Independent incubation+investment and mergers and acquisitions to continuously expand the skin health ecosystem. (1) Winona Baby: A dermatology-grade skincare brand specializing in infant skin health. The company continues to enrich the “Winona Baby (Winona Baby)” brand product line to meet the various needs of infants and toddlers such as bathing, moisturizing, and sunscreen. (2) Aikecheng: The first high-end professional anti-aging technology brand of domestic products incubated within the company. Through strategic cooperation with medical and aesthetic institutions as professional endorsement, it reaches Dana New in a wide range of online channels, and invests in high-end displays and value services in leading domestic department stores to continue to build a medical-grade full-process anti-aging brand with hard core benefits, professional quality and high-end image. (3) Befortin: Relying on plant technology and industry-university-research medicine, using the advantages of natural plant resources in Yunnan, extracting core functional ingredients from Yunnan's characteristic plateau plants and using them in “Beforteen (Beforteen)” products, and combining artificial intelligence technology with acne diagnosis and treatment, the model and concept of “hierarchical customization, precise anti-acne” was proposed in depth. (4) The company successfully acquired Yuejiang Investment and obtained the two brands Ji Rui (Za) and “Bomei PURE & MILD, which completed the company's public line of skincare and makeup.

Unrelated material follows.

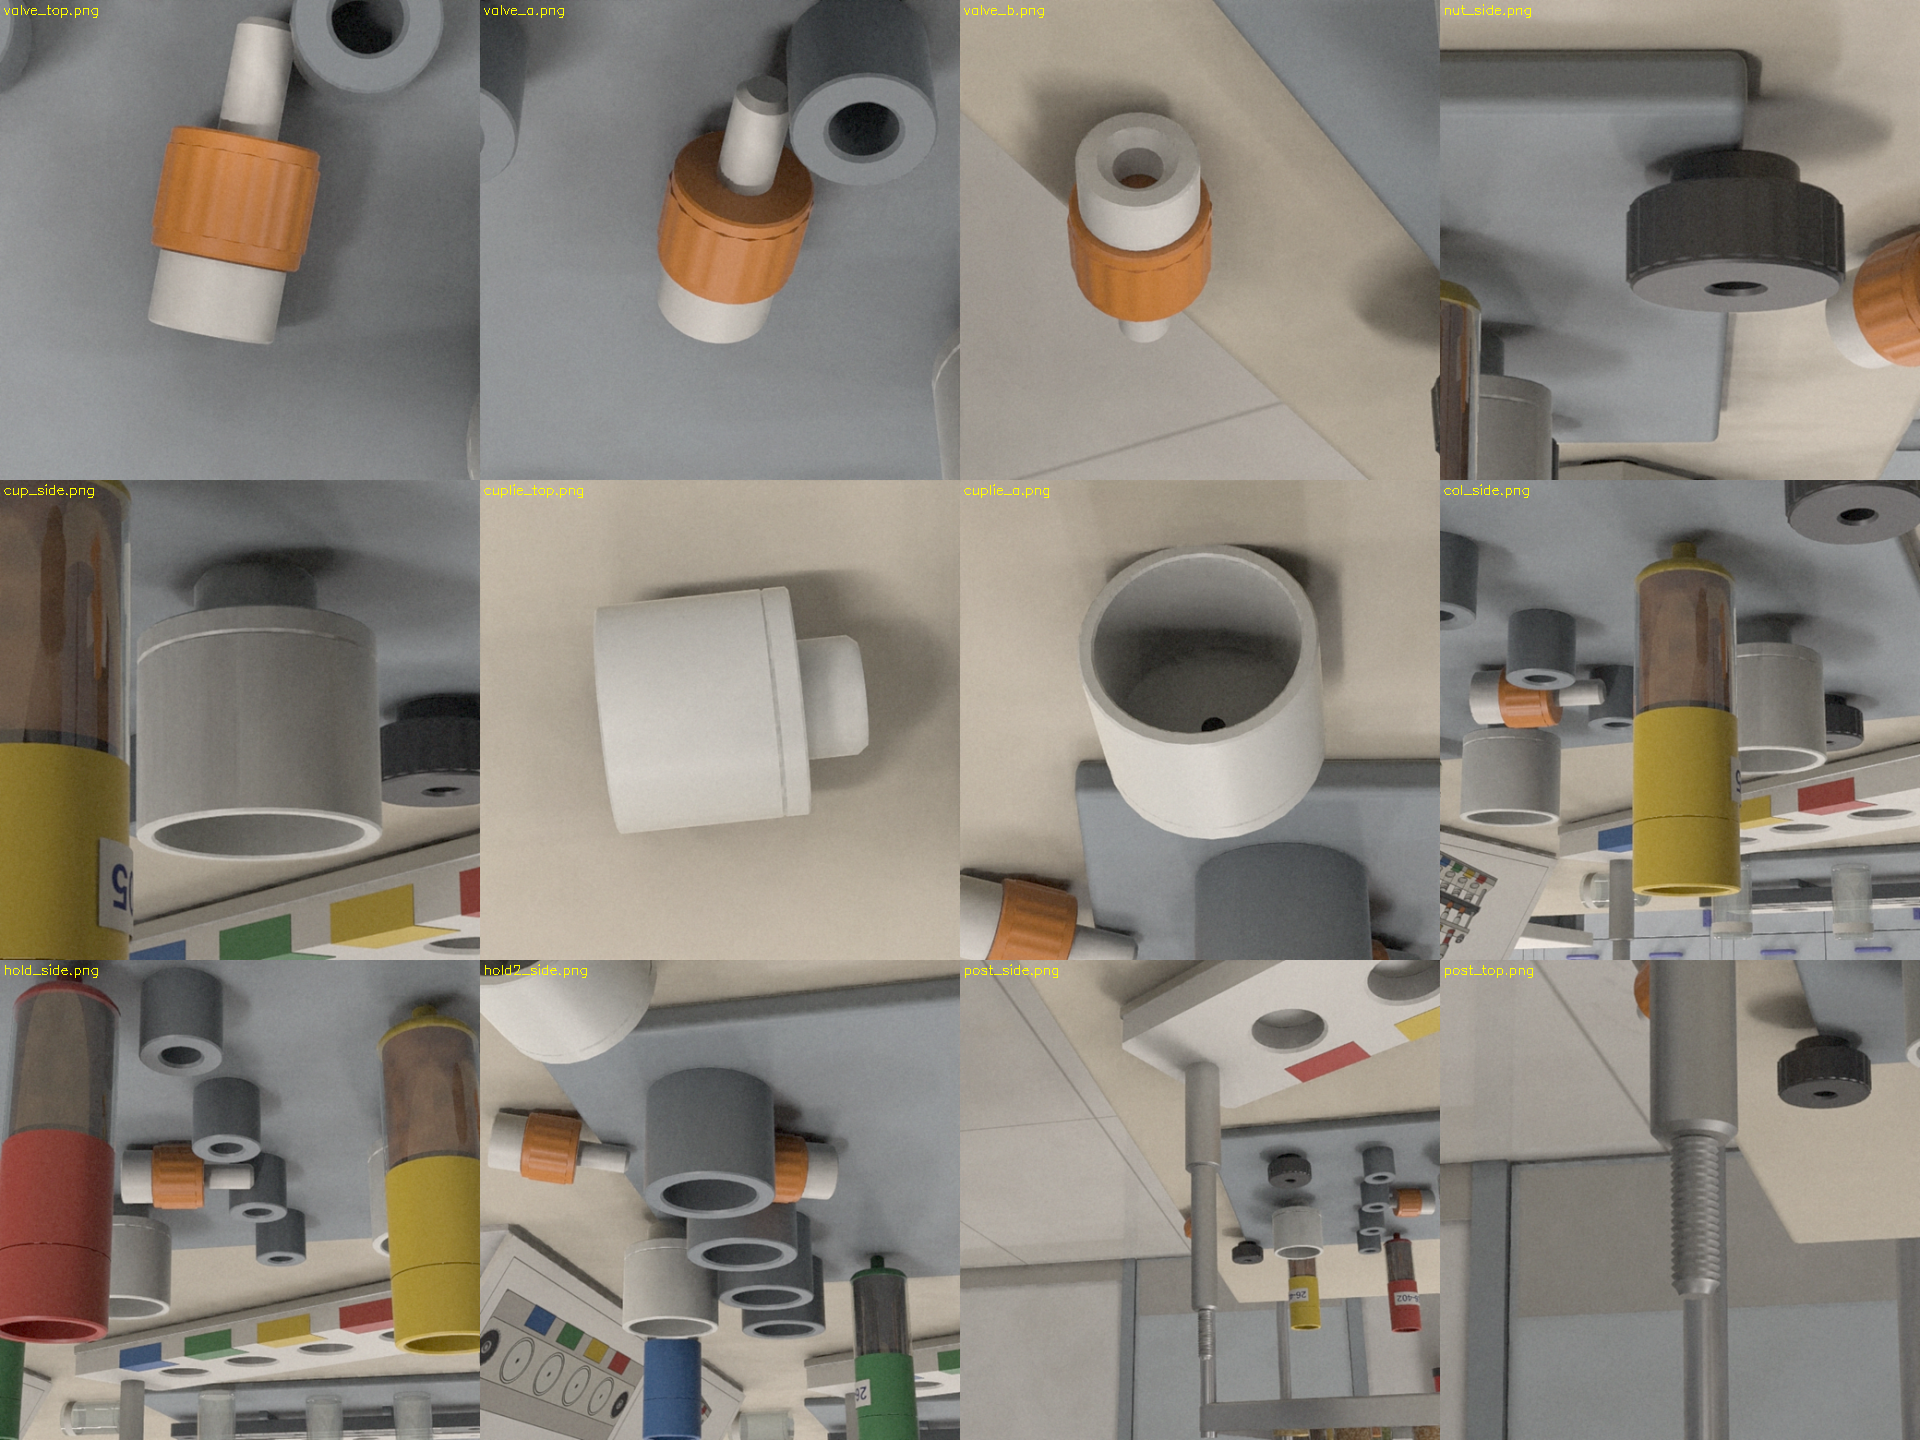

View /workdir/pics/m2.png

Online platform Alibaba sales are under pressure, and offline OTC channels are growing rapidly. By channel, the company's online revenue in 2023 was 3.552 billion yuan, -0.37% year-on-year. Among them, Ali had revenue of 1,762 billion yuan, -14.46%; Douyin had revenue of 631 million yuan, +47.14%; Vipshop had revenue of 307 million yuan, +1.61% year over year; and JD had revenue of 374 million yuan, +5% year over year. Offline channel revenue was 1,427 billion yuan, +48.87% year-on-year, accounting for 25.93% of main revenue, or +6.75pcts year-on-year. Among them, the OTC distribution channel sales model achieved revenue of 816 million yuan, +66.08% over the same period last year.

Profitability is under pressure in the short term. In 2023, the company achieved a gross sales margin of 73.90%, -1.31 pcts year on year; achieved a net profit margin of 13.71% to mother, -7.26 pcts year on year. On the cost side, the sales expense ratio was 47.26%, +6.42pcts; the management expense ratio was 7.48%, +0.64pcts year over year; and the R&D expense ratio was 5.41%, +0.33pcts year over year. Mainly due to (1) a slight decrease in gross margin due to (1) the company's product formulation, production process and outer packaging upgrades; (2) the new central factory base project was completed and put into operation, and the company's long-term asset depreciation and amortization costs and expenses increased; (3) sales of online promotions such as “Double 11" in the beauty industry in 2023 were generally lower than expected, the company did not achieve the expected sales target of “Double 11", and the average customer acquisition cost of the company's main online stores increased.

Investment advice

We expect the company's revenue in 2023-2025 to be 71.04, 88.40/10.650 billion yuan, respectively, +28.65%, +24.43%, and +20.48% year-on-year; net profit to mother will be 12.08, 15.51, and 1.917 billion yuan, respectively, +59.60%, +28.39%, and +23.64% year-on-year respectively. The corresponding EPS is 2.85, 3.66, and 4.53 yuan, respectively. The corresponding PE is 20, 16, and 13 times, respectively, maintaining the “buy” rating.

Risk warning

Risk of declining industry sentiment; risk of increased competition; risk of product quality accidents; risk of new product promotion falling short of expectations; risk of consumption recovery falling short of expectations; changes in channel traffic, etc.

The translation is provided by third-party software.